Article 16, par. 2, and Art. 1039 of the Civil Code, render applicable the national law of the decedent, in
intestate or testamentary successions, with regard to four items: (a) the order of succession; (b) the
amount of successional rights; (e) the intrinsic validity of the provisions of the will; and (d) the capacity
to succeed. They provide that —ART. 16. Real property as well as personal property is subject to the law
of the country where it is situated.

However, intestate and testamentary successions, both with respect to the order of succession and to
the amount of successional rights and to the intrinsic validity of testamentary provisions, shall be
regulated by the national law of the person whose succession is under consideration, whatever may be
the nature of the property and regardless of the country wherein said property may be found.

ART. 1039. Capacity to succeed is governed by the law of the nation of the decedent.

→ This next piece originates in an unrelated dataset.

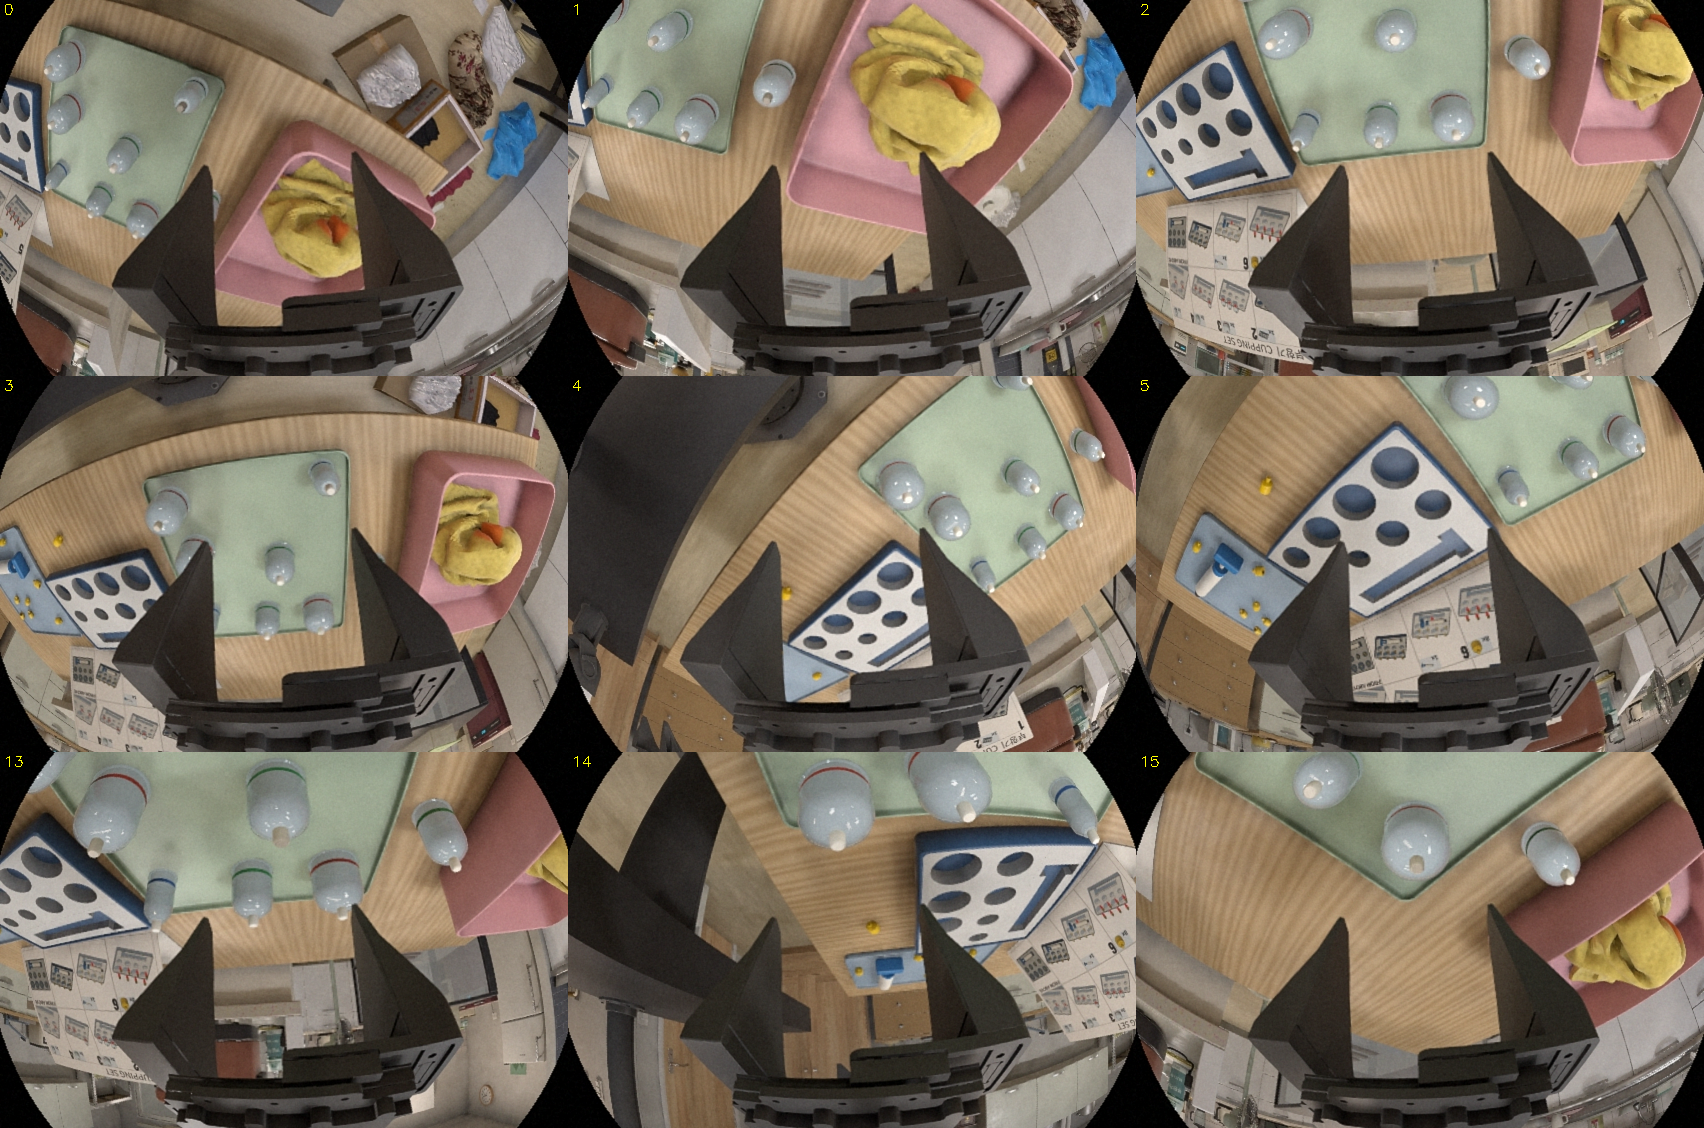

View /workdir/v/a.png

The parties admit that the decedent, Amos G. Bellis, was a citizen of the State of Texas, U.S.A., and that
under the laws of Texas; there are no forced heirs or legitimes. Accordingly, since the intrinsic validity of
the provision of the will and the amount of successional rights are to be determined under Texas law,
the Philippine law on legitimes cannot be applied to the testacy of Amos G. Bellis.

MALANG vs MOSON

FACTS:

Abdula contracted marriage with Aida and had 3 sons with her. Abdula then married for a second time
with Jubaida and no child was born out of that marriage. Abdula divorced Aida. Abdula then married
Nayo and they also had no child. Thereafter, he contracted another marriage with Mabay and had a
daughter with her. Not long after, Abdula married 3 other Muslim women but eventually divorced them.
Abdula then married his 4th wife Neng, excluding the wives he divorced. They were childless. Abdula
died without leaving a will.

ISSUE:

What law governs?


RULING:

The Civil Code since the Muslim Code has not yet taken effect. Abdula died intestate on December 1993.
It is the Muslim Code which should determine the identification of the heirs in the order of intestate
succession and the respective shares of the heirs.

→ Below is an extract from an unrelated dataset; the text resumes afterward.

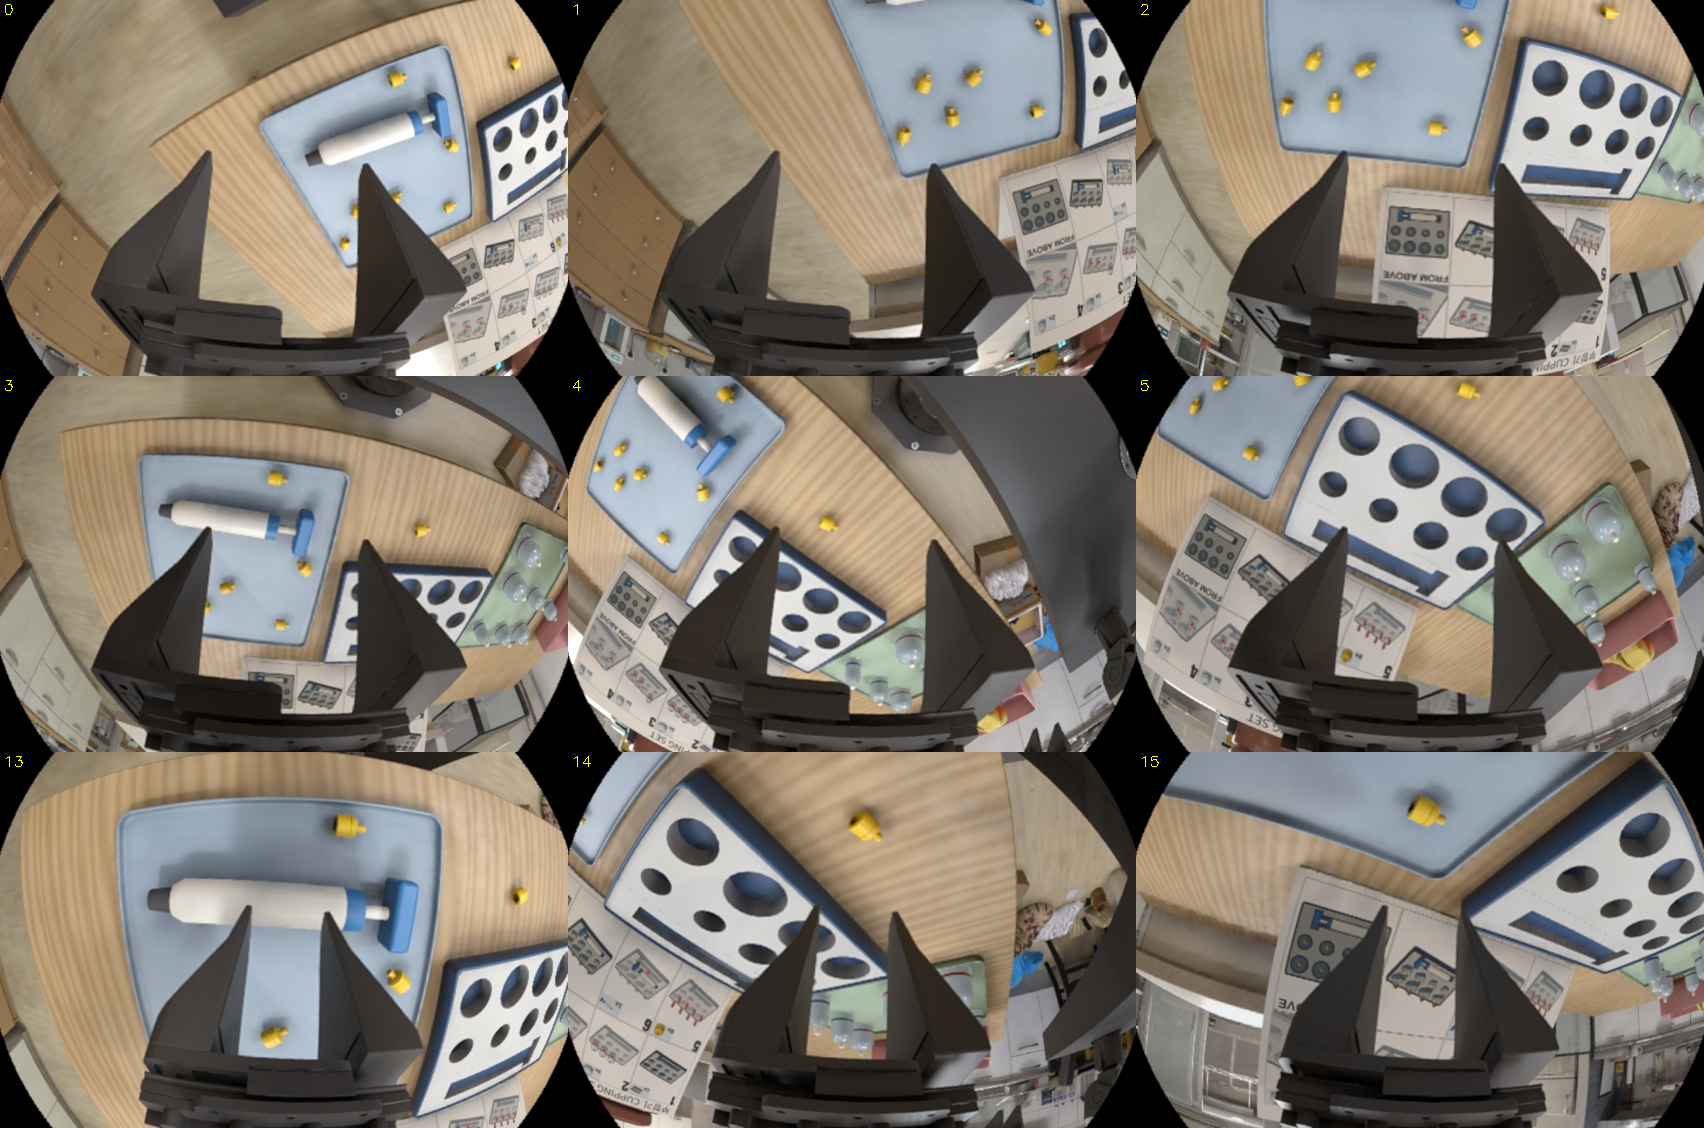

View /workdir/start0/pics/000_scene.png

The Muslim Code took effect on February 4, 1977. If a Muslim died before the effectivity of the Muslim
Code, the order of succession shall be governed by the Civil Code. The status and capacity to succeed on
the part of the individual parties who entered into each and every marriage ceremony will depend upon
the law in force at the time of the performance of the marriage rite.

If the Muslim marriage took place during the effectivity of the Civil Code and before the effectivity of the
Muslim Code, he cannot marry again because under the Civil Code, only one marriage is valid. But when
the marriage took place when the Muslim Code has taken effect, subsequent marriages are allowed and
valid.

The right of the spouses to inherit will depend on whether or not they have been validly married. If they
are not validly married, then they do not have successional rights over their partner. The status and
capacity to succeed of the children will depend upon the law in force at the time of conception or birth
of the child. As to property relations, it is the Civil Code that determines and governs the property
relations of the marriages in this case, for the reason that at the time of the celebration of the marriages
in question, the Civil Code was the only on marriage relations, including property relations between
spouses, whether Muslim or non-Muslim.